Tanzania opposition leader arrives in Belgium after disputed vote

Tundu Lissu

Tundu Lissu, Tanzania's former MP with the Chadema main opposition party reacts to supporters as he returns after three years in exile, at Julius Nyerere International Airport in Dar es Salaam on July 27, 2020. 

Photo credit: AFP

Tanzanian opposition leader Tundu Lissu arrived in Belgium on Wednesday after losing last month's presidential election in a disputed vote.

Scores of opposition supporters have been arrested in a crackdown launched after the October 28 vote by incumbent president John Magufuli's government, including briefly Lissu.

In a short text message, Lissu said he had flown to Belgium via Addis Ababa and Vienna. There were no other details.

Lissu had been sheltering at the German embassy in Tanzania since November 2, his wife Alicia said.

The US ambassador to Tanzania, Donald Wright, said Lissu had left Tanzania "to seek medical treatment abroad" but a law firm acting for Lissu described this as "entirely false".

Asked before his departure whether he was leaving for health or security reasons, Lissu said "both".

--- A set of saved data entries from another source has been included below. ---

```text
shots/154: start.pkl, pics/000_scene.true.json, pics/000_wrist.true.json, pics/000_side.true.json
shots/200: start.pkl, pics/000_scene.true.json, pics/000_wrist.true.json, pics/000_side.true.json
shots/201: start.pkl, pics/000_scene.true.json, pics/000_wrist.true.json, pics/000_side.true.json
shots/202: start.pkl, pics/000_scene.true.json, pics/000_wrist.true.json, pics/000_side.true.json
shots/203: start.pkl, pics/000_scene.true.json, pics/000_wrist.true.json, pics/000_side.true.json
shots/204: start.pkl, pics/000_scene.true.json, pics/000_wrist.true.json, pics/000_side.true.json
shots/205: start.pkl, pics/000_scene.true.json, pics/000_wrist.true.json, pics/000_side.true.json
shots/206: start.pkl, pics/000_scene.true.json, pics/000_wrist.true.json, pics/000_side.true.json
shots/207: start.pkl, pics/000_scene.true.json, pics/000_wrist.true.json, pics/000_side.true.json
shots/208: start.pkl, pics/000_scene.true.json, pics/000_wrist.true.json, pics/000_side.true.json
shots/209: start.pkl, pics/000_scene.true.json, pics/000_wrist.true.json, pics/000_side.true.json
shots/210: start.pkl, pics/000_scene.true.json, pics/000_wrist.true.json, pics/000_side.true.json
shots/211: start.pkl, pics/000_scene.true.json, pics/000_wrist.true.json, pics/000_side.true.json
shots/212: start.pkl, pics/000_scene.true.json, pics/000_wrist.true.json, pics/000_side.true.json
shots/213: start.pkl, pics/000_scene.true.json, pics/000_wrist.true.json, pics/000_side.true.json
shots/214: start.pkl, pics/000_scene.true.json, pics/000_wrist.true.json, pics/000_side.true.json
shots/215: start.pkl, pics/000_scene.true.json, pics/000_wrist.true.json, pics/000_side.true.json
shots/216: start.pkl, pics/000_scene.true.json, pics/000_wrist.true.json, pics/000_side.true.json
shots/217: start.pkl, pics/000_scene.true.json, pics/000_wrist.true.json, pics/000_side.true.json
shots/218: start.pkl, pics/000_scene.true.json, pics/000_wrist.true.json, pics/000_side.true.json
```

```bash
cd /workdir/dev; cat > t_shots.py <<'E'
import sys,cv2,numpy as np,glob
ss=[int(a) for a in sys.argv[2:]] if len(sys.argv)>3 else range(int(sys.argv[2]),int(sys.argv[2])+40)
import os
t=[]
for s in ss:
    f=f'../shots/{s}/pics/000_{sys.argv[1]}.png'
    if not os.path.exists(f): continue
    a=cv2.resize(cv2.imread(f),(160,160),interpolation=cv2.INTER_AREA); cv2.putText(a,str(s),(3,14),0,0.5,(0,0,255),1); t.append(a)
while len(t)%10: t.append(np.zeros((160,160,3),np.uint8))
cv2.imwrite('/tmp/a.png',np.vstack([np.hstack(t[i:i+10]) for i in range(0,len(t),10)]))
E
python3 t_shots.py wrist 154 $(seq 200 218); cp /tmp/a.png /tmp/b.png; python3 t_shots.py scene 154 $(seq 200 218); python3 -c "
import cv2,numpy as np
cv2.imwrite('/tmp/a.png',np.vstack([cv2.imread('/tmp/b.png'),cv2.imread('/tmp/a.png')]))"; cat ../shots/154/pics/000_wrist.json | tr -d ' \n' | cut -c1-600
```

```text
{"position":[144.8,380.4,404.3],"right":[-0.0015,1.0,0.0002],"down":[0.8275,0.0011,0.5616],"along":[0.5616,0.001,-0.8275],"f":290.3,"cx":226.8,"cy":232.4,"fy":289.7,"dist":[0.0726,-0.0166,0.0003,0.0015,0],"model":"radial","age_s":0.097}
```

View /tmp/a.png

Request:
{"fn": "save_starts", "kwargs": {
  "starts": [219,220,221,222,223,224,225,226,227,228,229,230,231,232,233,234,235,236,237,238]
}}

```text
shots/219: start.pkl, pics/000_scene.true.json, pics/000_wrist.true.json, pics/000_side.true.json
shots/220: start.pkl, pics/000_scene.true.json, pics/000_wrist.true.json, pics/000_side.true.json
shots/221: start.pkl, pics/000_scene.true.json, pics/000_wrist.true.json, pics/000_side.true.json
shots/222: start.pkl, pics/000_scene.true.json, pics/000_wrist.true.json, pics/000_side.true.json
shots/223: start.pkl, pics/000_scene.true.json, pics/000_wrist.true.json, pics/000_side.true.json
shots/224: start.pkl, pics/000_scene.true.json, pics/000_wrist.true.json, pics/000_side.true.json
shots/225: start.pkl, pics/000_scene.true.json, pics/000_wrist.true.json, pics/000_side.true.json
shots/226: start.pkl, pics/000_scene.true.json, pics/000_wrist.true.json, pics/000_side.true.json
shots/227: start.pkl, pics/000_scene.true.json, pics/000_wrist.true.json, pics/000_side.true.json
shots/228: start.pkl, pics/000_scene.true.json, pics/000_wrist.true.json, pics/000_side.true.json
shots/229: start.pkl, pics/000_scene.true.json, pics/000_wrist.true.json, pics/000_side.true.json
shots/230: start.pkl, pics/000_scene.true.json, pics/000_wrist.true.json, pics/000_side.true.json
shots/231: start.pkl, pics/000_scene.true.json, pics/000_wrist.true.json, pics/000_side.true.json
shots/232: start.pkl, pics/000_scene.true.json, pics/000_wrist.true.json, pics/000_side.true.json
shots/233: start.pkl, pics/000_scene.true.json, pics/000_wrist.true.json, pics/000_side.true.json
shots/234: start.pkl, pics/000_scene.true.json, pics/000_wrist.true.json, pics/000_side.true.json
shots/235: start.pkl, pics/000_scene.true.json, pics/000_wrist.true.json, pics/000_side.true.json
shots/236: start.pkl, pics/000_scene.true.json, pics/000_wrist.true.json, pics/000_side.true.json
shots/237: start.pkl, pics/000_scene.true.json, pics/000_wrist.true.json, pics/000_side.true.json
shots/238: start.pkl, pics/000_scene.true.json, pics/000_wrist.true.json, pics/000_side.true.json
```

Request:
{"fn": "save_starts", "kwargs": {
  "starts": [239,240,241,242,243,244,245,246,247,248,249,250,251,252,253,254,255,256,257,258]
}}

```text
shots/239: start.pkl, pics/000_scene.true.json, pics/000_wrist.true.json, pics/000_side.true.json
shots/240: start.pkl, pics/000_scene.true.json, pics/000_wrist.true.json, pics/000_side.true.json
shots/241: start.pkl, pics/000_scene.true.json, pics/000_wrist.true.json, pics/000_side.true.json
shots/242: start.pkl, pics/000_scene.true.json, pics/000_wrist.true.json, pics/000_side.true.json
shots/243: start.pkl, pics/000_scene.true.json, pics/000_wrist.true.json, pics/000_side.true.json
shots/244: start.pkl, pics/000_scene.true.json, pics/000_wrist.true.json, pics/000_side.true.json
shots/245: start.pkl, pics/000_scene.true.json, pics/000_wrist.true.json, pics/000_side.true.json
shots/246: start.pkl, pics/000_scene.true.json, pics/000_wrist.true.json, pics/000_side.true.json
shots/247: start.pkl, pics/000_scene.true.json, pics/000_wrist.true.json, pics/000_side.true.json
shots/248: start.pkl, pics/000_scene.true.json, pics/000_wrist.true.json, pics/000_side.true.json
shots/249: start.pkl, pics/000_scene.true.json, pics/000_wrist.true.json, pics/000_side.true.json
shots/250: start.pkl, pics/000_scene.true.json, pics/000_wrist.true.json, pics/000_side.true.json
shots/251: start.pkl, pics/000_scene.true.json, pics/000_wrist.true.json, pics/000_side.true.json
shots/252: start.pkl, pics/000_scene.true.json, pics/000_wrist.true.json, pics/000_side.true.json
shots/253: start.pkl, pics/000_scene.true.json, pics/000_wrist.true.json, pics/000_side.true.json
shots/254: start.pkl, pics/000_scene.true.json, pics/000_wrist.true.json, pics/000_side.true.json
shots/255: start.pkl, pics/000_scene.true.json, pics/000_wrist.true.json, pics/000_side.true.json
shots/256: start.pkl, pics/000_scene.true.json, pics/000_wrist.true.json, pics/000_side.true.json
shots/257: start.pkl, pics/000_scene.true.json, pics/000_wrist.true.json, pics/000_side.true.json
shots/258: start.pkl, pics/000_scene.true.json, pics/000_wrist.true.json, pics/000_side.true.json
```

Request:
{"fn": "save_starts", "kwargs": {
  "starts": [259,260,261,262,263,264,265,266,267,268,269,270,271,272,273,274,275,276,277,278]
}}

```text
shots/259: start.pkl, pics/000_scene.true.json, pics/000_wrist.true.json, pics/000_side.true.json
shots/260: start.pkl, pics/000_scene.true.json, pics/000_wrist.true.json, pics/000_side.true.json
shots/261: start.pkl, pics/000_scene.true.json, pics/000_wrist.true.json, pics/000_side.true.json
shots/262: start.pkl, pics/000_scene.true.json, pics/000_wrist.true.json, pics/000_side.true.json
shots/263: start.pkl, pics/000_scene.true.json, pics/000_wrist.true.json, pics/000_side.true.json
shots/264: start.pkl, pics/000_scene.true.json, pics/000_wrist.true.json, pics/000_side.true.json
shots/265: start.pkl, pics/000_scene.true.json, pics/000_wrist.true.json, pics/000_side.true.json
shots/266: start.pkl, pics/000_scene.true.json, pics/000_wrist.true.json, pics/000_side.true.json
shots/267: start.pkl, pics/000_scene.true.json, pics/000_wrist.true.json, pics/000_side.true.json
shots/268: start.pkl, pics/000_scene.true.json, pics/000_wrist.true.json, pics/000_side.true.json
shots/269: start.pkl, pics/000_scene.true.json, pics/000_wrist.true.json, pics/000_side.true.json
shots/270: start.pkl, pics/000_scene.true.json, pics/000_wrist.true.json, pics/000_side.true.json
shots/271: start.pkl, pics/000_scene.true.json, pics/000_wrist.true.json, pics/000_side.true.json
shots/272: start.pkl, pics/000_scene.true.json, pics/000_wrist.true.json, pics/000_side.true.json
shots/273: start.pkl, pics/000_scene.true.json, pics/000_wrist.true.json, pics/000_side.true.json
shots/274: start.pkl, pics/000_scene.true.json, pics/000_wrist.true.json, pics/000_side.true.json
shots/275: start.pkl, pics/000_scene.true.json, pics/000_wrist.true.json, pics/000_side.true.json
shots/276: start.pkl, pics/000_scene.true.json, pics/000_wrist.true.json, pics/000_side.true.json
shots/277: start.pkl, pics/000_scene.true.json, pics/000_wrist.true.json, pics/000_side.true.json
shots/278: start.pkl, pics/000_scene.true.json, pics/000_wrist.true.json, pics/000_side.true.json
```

Lissu, 52, returned to Tanzania in July after spending three years abroad recovering from an assassination attempt he believes was politically motivated, in which he was shot 16 times.

Magufuli won a crushing 84 percent of the vote, in a ballot that the opposition says was stained by massive fraud, and his party took 97 percent of the parliamentary seats up for grabs.

Lissu was the main opposition challenger but officially won just 13 percent of the vote, while popular opposition MPs lost seats in key strongholds.

The opposition called for street demonstrations against the results, but their leaders were swiftly detained and a heavy security presence deterred potential protest action.

Lissu was himself detained and questioned after dismissing the election as a sham.